One of those venture capitalists was Peter Thiel, who made his first fortune as a cofounder of PayPal, then made early investments in Facebook, Spotify, Yelp, and other Internet and tech high-fliers. In 2011, he began awarding Thiel Fellowships annually to twenty “uniquely brilliant” people under the age of twenty. Under the terms of the competitive fellowships, the notoriously contrarian, hyper-libertarian investor pays each fellow a hundred thousand dollars a year for two years to stay out of college.
Thiel has argued that some career paths, such as entrepreneurship, don’t benefit from higher education and that the pressure young people feel to go to college is holding back innovation. He says he hopes his fellowships will encourage young people to pursue radical innovation that will benefit society. Thiel, who predicted the bursting of both the tech and the housing bubbles, says that what he calls “the education bubble” will be the next to burst. The one trillion dollars that Americans have accumulated in student debt has gone, he says, “to pay for lies that people tell about how great the education they received was.”
Taylor and his parents sought advice—and
were surprised that most of the educators were supportive of Taylor’s pursuing a Thiel anti-education fellowship.
“A college degree is great,” Bob Davidson told Kenneth. “But do you really think Taylor needs to go to college? It didn’t suit Bill Gates, or Steve Jobs. Most people wouldn’t imagine that going to Stanford or MIT would be a limiting experience. But it might be with Taylor. I don’t want kids to be limited; I want them to fly.”

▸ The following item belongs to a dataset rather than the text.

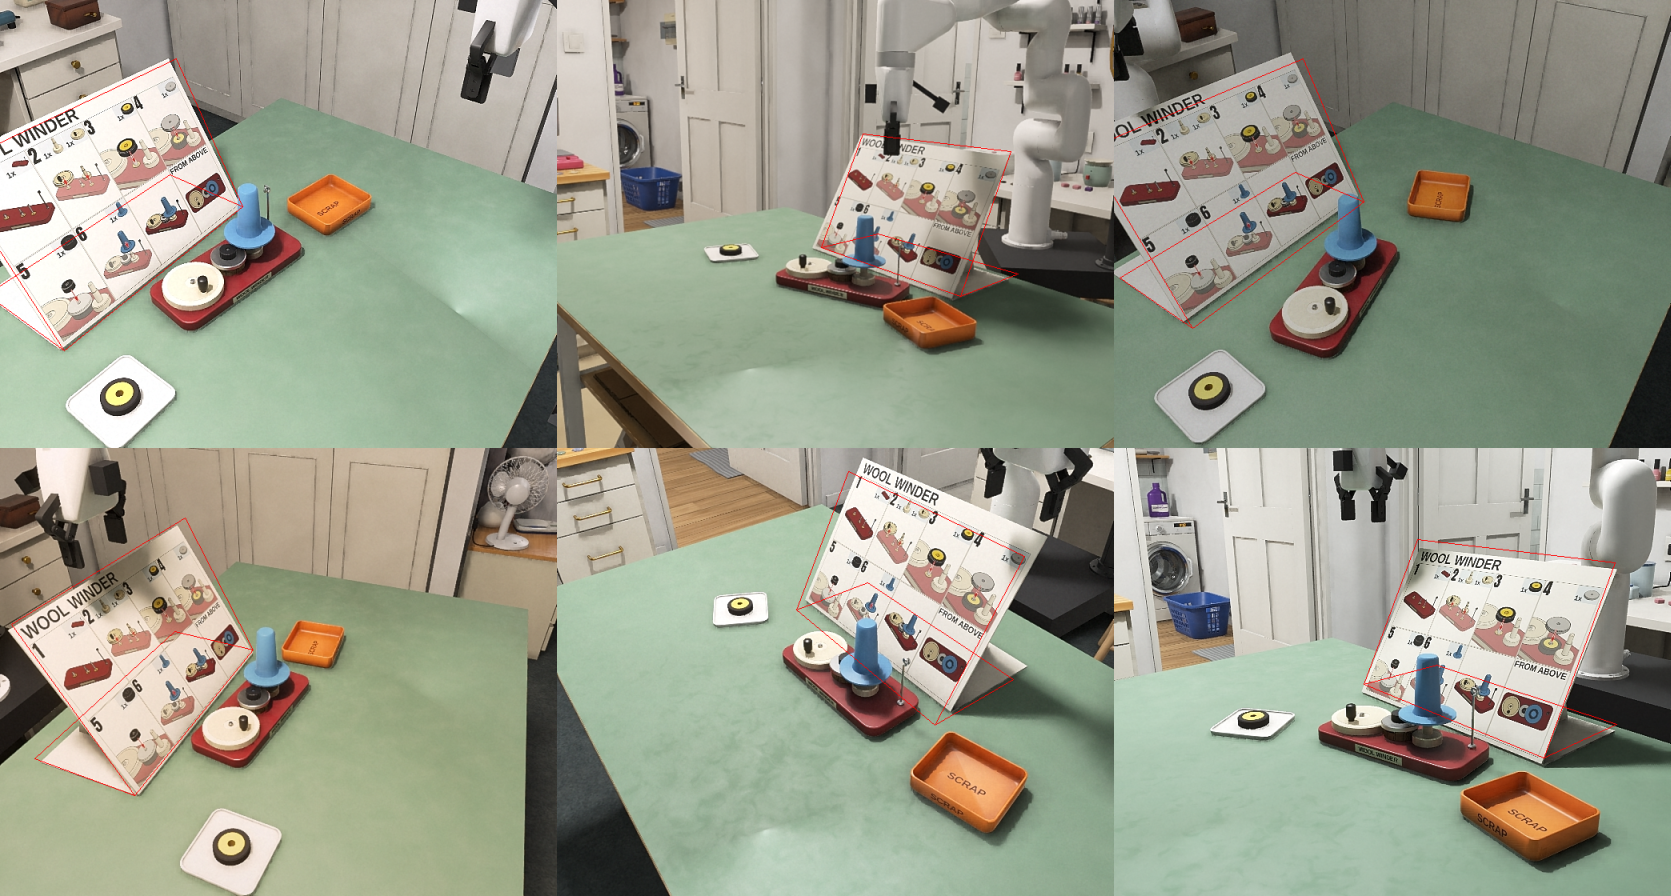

George Ochs said that people like Taylor can get lost in education. “He could be at a university gathering information from others, year after year, always gaining knowledge, never using it. A Thiel Fellowship would allow him to explore all aspects of research.”
But others, including Stephen Younger and Ron Phaneuf, urged Taylor not to forgo a well-rounded education. “Being exposed to a lot of different people and ideas can be a great multiplier and a growth experience,” Phaneuf told him.
Whatever Taylor’s choices for higher education, there was no question that he had thrived at Davidson. But increasingly, Joey was struggling. Joey had made a few very good friends at Davidson, but he still missed his old friends back in Texarkana. Academically, he’d at first excelled under Davidson Academy’s agenda of letting kids fly in pursuit of their highly focused passions. What had been good for Taylor was, at first, good for Joey too. In UNR’s high-level math classes, Joey could stretch his interests as far as he wanted.
But then Davidson itself began to change. Whereas the original intent was to let students pursue their passions “without putting limits on them,” as Bob Davidson put it, the academy was beefing up its college-counseling services and begining to put more focus on a broader, but perhaps blander, education. The shift came partly from parents; they could see that graduating seniors who had been encouraged to pursue their chosen single-minded goals during the academy’s first half-decade weren’t getting into Ivy League and other top-tier universities—which was a priority for many of the more ambitious parents, especially the growing number of those who were first- or second-generation immigrants.